Attorneys for the Taylor family released a statement Tuesday, saying, “Daniel Cameron clearly failed to present a comprehensive case that supported justice for Breonna.”

“That conclusion is supported by the grand juror who came forward to say that the attorney general misrepresented the grand jury’s deliberations,” reads the joint statement from attorneys Crump, Sam Aguiar and Lonita Baker. “We fully support the call to release the entire proceeding transcript as the only way to know what evidence was presented and how the grand jury instructions led to this outcome.”

The shooting unfolded on March 13, when officers attempted to serve a search warrant at Taylor’s apartment in a drug trafficking investigation.

A judge approved a “no-knock” warrant based on a sworn affidavit from a detective that an ex-boyfriend of Taylor’s was sending packages of drugs to her apartment through the U.S. Postal Service.

No drugs were found in Taylor’s apartment and lawyers for Taylor’s family allege the warrant was secured with an affidavit that contained lies. The warrant required the police to verify with postal inspectors that the ex-boyfriend was receiving packages at Taylor’s address. But lawyers for Taylor’s family say the Louisville Postal Inspector denied that his office inspected packages sent to Taylor’s home as part of a drug-trafficking investigation.

The officers who served the warrant claimed they were ordered by their supervisor to knock and announce themselves when they arrived at the apartment, Cameron said during a news conference last week. When no one answered the door, the officers used a battering ram to force it open.

Cameron claimed that statements from the officers that they knocked and announced their presence before entering Taylor’s apartment “were corroborated by an independent witness, who was near in proximity to apartment 4,” which was Taylor’s unit. But lawyers for Taylor’s family claim that at least 11 other witnesses who were at the apartment complex when the shooting erupted say they didn’t hear the officers knock or announce themselves.

Walker’s attorneys say the one witness who says otherwise changed his story. They told ABC News that a week after the shooting, the individual, who has not been publicly identified, claimed the officers did not identify themselves as police, yet two months later he said they did. Vice News published an alleged recording of the witness telling an investigator on March 21 that “nobody identified themselves.” ABC has not independently verified the audio.

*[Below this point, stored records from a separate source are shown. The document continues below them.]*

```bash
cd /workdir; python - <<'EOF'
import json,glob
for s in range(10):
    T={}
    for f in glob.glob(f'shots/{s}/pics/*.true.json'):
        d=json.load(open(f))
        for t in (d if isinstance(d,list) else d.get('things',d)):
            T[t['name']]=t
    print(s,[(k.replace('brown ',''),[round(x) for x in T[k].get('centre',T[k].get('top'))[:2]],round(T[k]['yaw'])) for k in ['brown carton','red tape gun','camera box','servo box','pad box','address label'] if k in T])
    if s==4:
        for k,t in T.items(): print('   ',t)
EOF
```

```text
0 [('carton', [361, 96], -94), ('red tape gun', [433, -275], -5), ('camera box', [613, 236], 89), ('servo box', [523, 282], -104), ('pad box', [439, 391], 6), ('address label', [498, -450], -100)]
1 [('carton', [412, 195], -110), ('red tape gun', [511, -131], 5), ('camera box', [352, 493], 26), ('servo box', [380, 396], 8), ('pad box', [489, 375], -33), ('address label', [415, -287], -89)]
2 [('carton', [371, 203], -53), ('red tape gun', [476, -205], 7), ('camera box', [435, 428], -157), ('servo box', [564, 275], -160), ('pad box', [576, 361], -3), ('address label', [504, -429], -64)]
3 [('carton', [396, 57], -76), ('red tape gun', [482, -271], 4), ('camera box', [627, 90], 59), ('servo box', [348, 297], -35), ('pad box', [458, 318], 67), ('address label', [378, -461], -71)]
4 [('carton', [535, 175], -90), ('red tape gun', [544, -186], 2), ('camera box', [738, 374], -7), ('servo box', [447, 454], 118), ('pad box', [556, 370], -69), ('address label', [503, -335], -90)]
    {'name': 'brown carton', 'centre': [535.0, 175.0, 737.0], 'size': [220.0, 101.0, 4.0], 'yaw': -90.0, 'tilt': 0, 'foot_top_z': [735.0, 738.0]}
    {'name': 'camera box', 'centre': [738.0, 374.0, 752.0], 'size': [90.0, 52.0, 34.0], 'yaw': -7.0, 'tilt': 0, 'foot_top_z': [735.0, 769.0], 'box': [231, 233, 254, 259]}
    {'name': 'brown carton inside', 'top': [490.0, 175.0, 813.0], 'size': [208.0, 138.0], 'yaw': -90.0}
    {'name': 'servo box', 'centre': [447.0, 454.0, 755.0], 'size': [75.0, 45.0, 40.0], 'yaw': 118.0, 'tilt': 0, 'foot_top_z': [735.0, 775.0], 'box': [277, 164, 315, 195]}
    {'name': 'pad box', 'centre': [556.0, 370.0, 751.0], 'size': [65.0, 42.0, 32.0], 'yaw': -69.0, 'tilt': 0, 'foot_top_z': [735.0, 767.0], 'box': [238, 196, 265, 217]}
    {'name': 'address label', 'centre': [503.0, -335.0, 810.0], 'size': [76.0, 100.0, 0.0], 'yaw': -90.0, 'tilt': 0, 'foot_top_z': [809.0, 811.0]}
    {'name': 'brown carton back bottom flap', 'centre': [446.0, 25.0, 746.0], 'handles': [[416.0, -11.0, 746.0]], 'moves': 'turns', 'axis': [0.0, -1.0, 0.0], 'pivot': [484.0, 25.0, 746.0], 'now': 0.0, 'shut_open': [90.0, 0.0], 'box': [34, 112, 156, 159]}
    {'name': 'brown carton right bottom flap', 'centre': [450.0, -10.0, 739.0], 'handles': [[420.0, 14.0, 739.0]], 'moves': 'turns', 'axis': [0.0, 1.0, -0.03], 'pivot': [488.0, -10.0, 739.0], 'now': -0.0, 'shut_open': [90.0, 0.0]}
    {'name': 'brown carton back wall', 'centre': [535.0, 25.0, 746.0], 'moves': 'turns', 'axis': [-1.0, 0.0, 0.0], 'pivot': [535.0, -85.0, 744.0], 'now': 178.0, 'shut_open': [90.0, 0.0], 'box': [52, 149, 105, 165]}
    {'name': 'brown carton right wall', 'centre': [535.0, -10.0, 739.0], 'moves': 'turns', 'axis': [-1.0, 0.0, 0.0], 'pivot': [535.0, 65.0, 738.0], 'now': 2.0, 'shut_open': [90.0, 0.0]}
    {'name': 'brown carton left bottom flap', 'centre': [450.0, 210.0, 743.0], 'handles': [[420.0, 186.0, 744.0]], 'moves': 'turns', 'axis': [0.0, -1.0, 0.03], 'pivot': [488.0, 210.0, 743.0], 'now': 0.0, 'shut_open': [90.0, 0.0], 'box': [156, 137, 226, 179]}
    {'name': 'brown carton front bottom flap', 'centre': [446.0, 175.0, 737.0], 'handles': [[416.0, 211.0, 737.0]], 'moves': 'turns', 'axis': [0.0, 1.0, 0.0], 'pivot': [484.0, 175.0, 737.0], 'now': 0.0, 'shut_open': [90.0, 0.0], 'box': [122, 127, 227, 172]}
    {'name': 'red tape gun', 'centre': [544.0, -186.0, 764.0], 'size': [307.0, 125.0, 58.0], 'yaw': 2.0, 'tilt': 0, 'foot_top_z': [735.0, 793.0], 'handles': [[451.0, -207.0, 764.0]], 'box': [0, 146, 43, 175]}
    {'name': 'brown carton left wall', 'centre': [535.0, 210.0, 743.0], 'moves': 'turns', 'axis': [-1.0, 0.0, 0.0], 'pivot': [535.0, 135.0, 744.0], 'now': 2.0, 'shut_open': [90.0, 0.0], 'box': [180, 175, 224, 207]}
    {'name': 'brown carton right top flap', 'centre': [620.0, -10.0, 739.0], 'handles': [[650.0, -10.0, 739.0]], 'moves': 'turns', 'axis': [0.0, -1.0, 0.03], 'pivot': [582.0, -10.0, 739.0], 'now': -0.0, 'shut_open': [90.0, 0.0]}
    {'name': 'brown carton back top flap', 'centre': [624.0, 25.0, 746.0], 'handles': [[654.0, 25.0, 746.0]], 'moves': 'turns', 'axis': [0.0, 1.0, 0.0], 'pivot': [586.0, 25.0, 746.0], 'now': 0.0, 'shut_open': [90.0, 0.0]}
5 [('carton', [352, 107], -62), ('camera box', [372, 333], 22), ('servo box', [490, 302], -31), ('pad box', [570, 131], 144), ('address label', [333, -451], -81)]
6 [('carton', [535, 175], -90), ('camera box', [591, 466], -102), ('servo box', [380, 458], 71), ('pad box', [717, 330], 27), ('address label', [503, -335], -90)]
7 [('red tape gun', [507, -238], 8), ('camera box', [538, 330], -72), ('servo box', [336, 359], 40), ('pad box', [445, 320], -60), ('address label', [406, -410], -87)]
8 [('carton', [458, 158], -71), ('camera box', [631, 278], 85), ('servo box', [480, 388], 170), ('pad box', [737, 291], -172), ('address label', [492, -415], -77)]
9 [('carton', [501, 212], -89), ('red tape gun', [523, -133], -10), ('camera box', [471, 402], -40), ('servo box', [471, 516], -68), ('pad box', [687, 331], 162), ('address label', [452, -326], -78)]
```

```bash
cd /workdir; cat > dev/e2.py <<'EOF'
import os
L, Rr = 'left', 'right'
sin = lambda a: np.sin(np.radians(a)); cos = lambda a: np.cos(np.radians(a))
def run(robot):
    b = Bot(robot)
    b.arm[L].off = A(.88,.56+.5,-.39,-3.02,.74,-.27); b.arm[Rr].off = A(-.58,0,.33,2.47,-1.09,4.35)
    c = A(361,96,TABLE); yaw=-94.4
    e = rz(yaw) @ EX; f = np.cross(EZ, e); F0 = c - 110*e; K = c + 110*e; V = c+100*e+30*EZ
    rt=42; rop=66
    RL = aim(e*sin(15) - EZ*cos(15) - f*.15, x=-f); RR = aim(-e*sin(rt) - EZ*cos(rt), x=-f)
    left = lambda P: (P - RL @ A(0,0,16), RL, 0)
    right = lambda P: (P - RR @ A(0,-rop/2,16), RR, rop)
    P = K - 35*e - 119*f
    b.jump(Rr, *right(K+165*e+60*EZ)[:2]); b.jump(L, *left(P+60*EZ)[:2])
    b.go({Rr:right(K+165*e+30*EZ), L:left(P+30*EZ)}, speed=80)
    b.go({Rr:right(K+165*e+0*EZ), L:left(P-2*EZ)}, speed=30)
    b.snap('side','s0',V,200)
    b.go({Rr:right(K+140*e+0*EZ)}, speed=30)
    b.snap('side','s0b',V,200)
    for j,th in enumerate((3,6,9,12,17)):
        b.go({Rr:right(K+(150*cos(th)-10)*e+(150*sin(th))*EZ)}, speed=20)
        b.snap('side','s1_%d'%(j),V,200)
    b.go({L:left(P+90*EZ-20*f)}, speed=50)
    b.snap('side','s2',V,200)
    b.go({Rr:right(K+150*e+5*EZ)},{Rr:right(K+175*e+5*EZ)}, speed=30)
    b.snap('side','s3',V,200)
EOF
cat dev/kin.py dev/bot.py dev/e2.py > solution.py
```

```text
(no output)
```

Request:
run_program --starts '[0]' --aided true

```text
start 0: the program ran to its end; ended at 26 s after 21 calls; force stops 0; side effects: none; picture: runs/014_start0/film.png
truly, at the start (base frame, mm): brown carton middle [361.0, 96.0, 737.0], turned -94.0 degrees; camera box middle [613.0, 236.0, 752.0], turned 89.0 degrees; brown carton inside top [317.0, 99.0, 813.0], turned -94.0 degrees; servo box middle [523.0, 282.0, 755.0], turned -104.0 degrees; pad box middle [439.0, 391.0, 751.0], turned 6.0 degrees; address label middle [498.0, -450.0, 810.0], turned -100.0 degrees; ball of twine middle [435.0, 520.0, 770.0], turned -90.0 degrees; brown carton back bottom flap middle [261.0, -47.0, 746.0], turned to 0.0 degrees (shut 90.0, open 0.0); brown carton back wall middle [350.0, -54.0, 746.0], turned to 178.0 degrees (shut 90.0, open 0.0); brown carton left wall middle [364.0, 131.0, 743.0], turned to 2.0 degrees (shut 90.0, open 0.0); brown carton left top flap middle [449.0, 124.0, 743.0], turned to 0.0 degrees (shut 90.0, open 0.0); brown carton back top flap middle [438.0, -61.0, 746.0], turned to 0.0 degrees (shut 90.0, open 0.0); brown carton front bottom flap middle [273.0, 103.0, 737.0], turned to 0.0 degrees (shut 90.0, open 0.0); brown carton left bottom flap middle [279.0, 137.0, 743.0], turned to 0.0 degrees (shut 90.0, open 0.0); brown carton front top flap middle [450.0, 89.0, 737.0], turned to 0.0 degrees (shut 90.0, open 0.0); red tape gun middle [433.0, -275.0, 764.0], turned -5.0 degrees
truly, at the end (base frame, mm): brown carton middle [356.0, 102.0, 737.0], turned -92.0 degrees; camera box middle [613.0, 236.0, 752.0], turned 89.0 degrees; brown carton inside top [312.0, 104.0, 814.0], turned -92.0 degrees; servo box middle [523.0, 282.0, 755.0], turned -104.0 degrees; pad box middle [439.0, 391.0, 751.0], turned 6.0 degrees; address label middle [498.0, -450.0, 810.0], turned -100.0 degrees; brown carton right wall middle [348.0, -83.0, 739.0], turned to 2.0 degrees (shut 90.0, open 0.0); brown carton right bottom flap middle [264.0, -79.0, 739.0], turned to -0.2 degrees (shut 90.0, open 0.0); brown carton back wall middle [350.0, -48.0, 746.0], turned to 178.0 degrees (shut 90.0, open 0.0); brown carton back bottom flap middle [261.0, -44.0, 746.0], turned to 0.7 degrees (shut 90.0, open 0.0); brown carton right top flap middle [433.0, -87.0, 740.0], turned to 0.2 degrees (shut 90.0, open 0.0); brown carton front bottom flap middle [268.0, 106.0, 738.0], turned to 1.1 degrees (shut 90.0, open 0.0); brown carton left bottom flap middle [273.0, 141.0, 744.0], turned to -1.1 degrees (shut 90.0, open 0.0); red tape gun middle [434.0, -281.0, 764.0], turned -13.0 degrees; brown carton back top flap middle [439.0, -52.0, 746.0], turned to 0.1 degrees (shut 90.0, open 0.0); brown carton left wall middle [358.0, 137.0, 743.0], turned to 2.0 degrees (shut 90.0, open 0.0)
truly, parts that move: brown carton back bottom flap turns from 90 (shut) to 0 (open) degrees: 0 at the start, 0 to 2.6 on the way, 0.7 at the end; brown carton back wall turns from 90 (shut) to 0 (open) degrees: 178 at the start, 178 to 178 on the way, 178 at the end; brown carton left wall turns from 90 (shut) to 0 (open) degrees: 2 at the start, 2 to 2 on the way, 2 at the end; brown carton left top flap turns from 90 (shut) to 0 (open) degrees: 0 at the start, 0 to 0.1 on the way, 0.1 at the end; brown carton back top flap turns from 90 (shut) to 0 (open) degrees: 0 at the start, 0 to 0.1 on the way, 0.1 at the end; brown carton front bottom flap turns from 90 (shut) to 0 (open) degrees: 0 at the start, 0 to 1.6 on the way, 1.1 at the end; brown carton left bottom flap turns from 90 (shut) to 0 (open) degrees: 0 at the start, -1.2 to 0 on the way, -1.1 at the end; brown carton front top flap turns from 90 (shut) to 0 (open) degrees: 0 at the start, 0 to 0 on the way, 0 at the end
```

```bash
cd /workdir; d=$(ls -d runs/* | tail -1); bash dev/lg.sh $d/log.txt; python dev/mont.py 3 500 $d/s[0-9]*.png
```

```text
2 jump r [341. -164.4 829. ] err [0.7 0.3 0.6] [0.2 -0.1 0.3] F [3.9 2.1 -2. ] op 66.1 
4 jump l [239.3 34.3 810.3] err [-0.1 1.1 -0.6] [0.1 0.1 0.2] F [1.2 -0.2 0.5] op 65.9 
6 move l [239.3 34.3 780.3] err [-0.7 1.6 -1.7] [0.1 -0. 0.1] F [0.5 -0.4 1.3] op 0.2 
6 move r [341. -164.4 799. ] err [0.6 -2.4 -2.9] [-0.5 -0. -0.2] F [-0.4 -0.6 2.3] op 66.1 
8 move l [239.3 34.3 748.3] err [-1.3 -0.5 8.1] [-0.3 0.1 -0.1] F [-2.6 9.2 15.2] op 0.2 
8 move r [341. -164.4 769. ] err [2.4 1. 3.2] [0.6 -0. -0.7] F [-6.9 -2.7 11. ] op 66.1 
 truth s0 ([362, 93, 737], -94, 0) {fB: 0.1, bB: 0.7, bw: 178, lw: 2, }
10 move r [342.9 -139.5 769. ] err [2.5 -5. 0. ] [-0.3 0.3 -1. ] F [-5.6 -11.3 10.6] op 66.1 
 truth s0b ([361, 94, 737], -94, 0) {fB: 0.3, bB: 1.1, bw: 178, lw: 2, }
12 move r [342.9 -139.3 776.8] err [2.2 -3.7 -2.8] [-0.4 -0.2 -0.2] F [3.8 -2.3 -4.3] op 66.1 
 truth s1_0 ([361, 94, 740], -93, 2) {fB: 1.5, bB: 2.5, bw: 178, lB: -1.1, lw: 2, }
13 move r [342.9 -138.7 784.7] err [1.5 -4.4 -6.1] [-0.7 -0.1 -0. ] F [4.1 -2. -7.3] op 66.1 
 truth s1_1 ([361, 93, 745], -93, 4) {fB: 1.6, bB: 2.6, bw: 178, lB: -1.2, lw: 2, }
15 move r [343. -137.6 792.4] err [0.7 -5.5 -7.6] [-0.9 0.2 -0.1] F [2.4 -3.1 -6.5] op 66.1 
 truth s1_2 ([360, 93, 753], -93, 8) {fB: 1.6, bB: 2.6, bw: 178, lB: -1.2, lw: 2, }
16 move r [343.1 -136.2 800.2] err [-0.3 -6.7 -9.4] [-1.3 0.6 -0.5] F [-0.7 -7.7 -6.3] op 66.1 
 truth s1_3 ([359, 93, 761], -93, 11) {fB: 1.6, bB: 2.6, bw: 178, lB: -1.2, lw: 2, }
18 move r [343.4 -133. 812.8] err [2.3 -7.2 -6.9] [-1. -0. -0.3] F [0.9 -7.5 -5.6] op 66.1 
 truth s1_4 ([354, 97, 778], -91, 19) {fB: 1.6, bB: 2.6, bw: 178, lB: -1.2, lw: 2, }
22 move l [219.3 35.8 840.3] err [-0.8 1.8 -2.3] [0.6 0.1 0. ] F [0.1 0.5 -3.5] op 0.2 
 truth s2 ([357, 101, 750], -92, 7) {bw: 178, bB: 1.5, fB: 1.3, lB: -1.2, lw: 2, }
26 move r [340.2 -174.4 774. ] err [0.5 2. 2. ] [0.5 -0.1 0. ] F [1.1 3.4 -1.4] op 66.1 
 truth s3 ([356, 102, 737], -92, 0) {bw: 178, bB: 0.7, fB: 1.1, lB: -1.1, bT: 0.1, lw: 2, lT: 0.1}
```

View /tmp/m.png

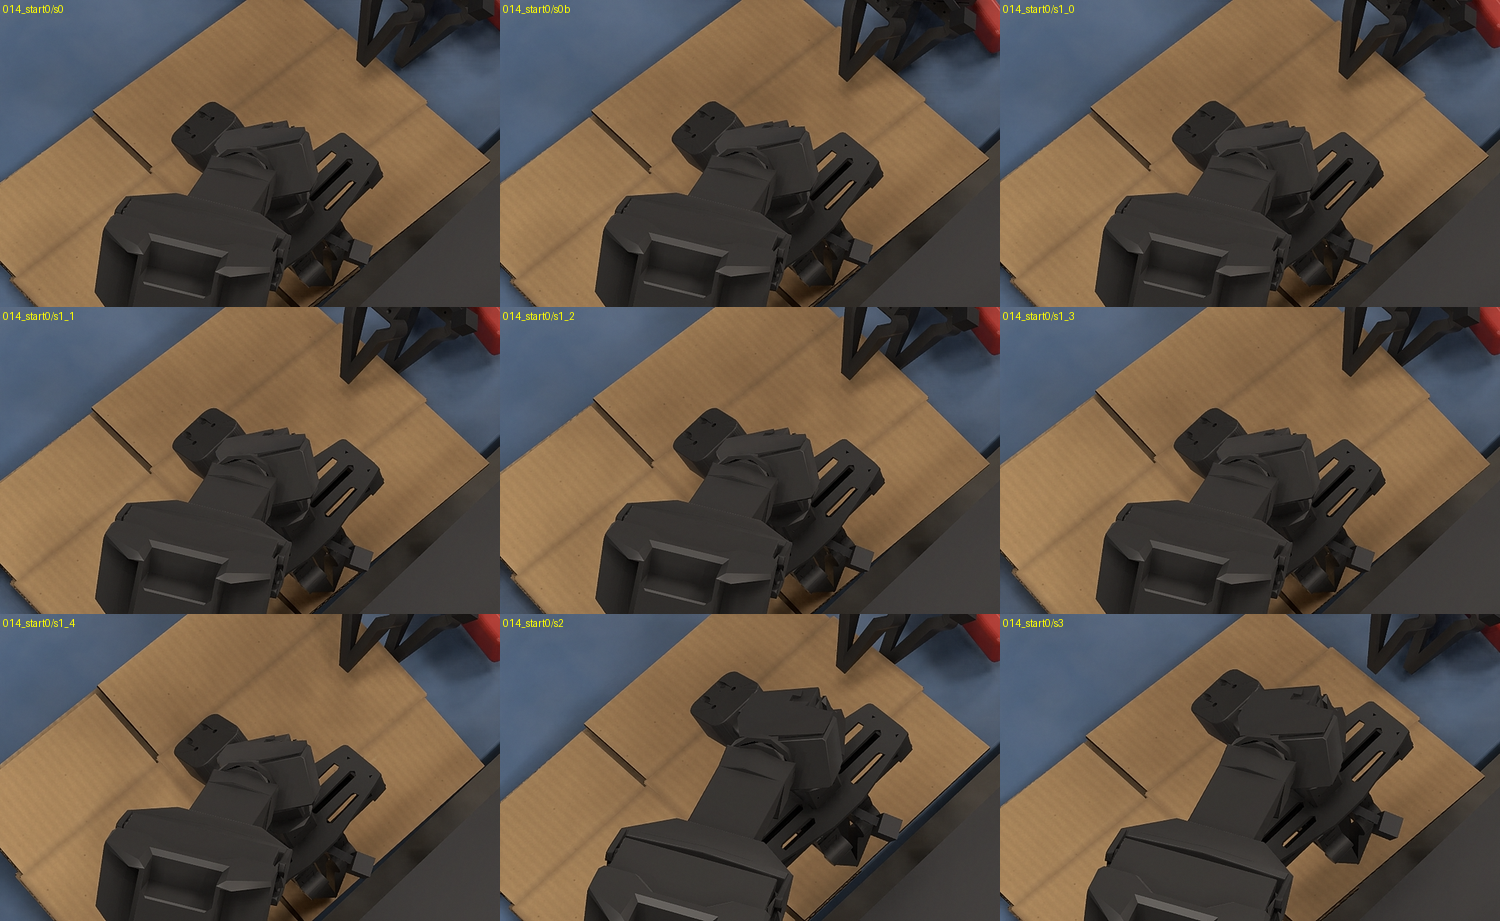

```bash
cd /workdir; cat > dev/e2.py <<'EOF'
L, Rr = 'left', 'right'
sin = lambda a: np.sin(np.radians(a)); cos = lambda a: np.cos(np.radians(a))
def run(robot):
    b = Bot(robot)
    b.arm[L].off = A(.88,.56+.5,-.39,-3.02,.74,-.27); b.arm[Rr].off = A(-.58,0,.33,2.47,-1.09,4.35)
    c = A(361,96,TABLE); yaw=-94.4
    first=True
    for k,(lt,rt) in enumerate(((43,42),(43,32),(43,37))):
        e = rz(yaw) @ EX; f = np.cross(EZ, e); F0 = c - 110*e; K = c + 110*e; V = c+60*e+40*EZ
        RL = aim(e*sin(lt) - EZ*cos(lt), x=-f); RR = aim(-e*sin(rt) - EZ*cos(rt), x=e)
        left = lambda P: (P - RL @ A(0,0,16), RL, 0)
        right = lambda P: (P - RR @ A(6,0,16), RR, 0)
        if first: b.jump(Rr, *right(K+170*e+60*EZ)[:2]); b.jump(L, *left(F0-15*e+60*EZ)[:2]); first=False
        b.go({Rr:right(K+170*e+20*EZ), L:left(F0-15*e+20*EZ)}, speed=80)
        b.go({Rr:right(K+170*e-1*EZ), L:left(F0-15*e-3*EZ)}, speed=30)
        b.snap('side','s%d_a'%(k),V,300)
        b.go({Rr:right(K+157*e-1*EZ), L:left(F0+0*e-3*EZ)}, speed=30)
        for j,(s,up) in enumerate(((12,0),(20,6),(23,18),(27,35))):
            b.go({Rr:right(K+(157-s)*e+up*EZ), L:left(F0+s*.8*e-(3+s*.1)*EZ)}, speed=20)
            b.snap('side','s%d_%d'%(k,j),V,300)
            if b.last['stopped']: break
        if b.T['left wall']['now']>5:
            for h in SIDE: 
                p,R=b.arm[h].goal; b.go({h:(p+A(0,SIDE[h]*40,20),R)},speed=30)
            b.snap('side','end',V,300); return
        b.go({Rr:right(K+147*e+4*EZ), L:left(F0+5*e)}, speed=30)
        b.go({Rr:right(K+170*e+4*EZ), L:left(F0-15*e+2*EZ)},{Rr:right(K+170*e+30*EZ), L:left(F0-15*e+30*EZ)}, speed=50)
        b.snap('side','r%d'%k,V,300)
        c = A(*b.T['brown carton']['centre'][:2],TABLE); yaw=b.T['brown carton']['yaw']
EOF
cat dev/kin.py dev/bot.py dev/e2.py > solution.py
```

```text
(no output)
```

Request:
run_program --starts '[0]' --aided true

Walker claimed the officers never knocked or announced their presence before they entered the apartment. He said he fired a warning shot from his licensed 9mm handgun because he thought the officers were intruders.

Cameron said a total of 32 shots were fired by Mattingly, Cosgrove and Hankison. Six shots hit Taylor, including a fatal bullet fired by Cosgrove, Cameron said.

Hankison fired 10 shots through a sliding glass patio door, but none of his bullets hit Taylor, Cameron said.

The attorney general said that because Walker fired the first shot, Cosgrove and Mattingly were justified in using deadly force.

“This justification bars us from pursuing charges in Ms. Breonna Taylor’s death,” Cameron said.

Walker was initially charged with attempted murder, but those charges were later dropped. He has since filed a civil suit against the police department suggesting that Mattingly was shot by friendly fire from one of the other officers.

A ballistics report from the Kentucky State Police could not determine that Walker shot Mattingly, contradicting Cameron’s statements, according to records obtained by ABC News.

In an interview with ABC News, Steve Romines, one of Walker’s attorneys, said “the Kentucky State Police’s own ballistics report could not determine that Kenny’s shot is who hit Officer [Jonathan] Mattingly.”

A portion of the Kentucky State Police ballistic report obtained by ABC News indicates that the one shot fired by Walker “was neither identified nor eliminated as having been fired” from his weapon “due to the limited markings of comparative value.”

Mattingly’s attorney, Kent Wicker, released a statement on Tuesday saying the theory that Mattingly was shot by someone else other than Walker “is a ridiculous argument not grounded in fact or reality.”